Que font aux langues les espaces sociaux de la migration ? De quelles façons mettent-elles à l’épreuve les politiques migratoires ? Que deviennent les sujets et les langues sur le qui-vive, suspects comme l’est toute parole exilée face à la langue de souveraineté du pays d’arrivée ?Quelles sont les politiques de traduction, le rôle des « traduisants », bénévoles ou salariés impliqués dans l’acte de traduire sans en avoir ni le statut ni la légitimité ? L’expérience migratoire invente-t-elle des bricolages linguistiques spécifiques – un parler de la migration composé d’acronymes, de mots inventés, détournés ou codés, de schibboleths, utilisés par les exilés mais aussi, parfois, par les solidaires et les administrations de l’asile ? Et si c’est le cas, comment qualifier ce « migralecte », le collecter et l’analyser, restituer sa charge subjective, ses violences – coloniales, racialisées, policières –, et ses puissances – de dérision, de résistance, de subversion ? Ces questions ont mobilisé les chercheurs du programme multidisciplinaire LIMINAL (Linguistic and Intercultural Mediations in a context of International Migrations, Agence nationale de la recherche /Inalco) pendant quatre intenses années.

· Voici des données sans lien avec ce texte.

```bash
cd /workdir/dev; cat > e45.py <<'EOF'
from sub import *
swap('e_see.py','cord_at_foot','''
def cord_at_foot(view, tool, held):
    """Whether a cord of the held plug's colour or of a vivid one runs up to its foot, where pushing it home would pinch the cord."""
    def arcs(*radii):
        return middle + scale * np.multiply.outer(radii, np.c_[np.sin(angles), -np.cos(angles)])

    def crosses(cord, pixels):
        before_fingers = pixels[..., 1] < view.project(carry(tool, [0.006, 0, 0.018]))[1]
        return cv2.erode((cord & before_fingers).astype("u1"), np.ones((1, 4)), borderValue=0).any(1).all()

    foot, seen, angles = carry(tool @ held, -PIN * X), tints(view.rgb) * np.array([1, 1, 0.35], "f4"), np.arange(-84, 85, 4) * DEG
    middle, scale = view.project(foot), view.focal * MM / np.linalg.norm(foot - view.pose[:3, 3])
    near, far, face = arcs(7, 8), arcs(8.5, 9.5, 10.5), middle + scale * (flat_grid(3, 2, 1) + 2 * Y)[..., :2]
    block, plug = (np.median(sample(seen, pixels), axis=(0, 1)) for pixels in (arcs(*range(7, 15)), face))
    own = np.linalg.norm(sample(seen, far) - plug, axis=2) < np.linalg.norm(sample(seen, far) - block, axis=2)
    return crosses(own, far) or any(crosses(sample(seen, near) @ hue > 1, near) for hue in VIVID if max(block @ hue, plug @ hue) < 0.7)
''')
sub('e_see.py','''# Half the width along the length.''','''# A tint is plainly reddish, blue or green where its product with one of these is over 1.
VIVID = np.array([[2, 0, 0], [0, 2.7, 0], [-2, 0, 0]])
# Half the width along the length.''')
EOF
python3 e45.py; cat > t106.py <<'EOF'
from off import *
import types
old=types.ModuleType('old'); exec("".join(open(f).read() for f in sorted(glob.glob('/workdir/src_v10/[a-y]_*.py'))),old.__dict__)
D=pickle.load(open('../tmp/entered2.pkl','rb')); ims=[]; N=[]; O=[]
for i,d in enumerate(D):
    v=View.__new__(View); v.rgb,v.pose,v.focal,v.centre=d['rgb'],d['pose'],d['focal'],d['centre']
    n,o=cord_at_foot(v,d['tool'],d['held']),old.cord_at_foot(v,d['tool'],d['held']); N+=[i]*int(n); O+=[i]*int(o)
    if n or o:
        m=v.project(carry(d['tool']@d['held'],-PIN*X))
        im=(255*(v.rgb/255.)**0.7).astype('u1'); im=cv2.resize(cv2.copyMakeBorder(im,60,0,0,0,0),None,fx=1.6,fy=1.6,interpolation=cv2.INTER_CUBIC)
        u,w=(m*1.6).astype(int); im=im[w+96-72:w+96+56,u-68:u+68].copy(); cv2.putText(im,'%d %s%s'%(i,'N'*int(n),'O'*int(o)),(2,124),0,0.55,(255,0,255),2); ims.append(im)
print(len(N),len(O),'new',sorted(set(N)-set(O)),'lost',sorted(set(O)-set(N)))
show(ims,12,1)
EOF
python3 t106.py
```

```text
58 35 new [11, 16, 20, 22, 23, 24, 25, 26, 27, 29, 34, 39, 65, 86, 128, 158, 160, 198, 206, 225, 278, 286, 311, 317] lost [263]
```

Pour présenter les résultats de LIMINAL et réfléchir aux enjeux du cosmolinguisme constitutif des situations de migration, le colloque s’articulera autour de plusieurs ateliers, nommés par
quelques-uns des plus de 400 mots du migralecte constitué : WELCOME, BORDER, VIOLENCE – en anglais et en français, mais utilisés ou compris dans bien d’autres langues ; TARJUMAN en farsi, TARJOMAN en pachto, DALMECHAR en ourdou – l’interprète au sens large ; SHIOU’IYIN, littéralement le « communiste » en arabe soudanais, terme désignant bénévoles et militants ; AGENT, en anglais, ourdou et persan, MUHARRIB en arabe ou SAMSSARI en tigrinya – le passeur, opposé au sens plus neutre du fonctionnaire de police ou de l’agent de sécurité en français ; MUHAJIR, l’exilé, le réfugié en arabe mais aussi en dari et pachto ; YUNAN – la Grèce, antique terme qui viendrait de Ionie ; YÔDEGÔRI en farsi « souvenir de », et enfin BOZA, migralecte aux sens multiples… Ces table rondes, avec des communications courtes et des coordonnateurs intervenants, regrouperont différents acteurs de la solidarité et de la recherche, du documentaire et de l’art, dans la droite ligne des
ateliers réflexifs du Briançonnais (14–16 mai 2021). Entre lingua franca et persona non grata, la Lingua (non) grata, intitulé du colloque comme de l’ouvrage collectif* à paraitre fin 2021, entend contribuer à « dé-provincialiser » – au sens de Dipesh Chakrabarty –, la xenobureaucratie et ainsi à penser les conditions politiques d’une hospibabélité.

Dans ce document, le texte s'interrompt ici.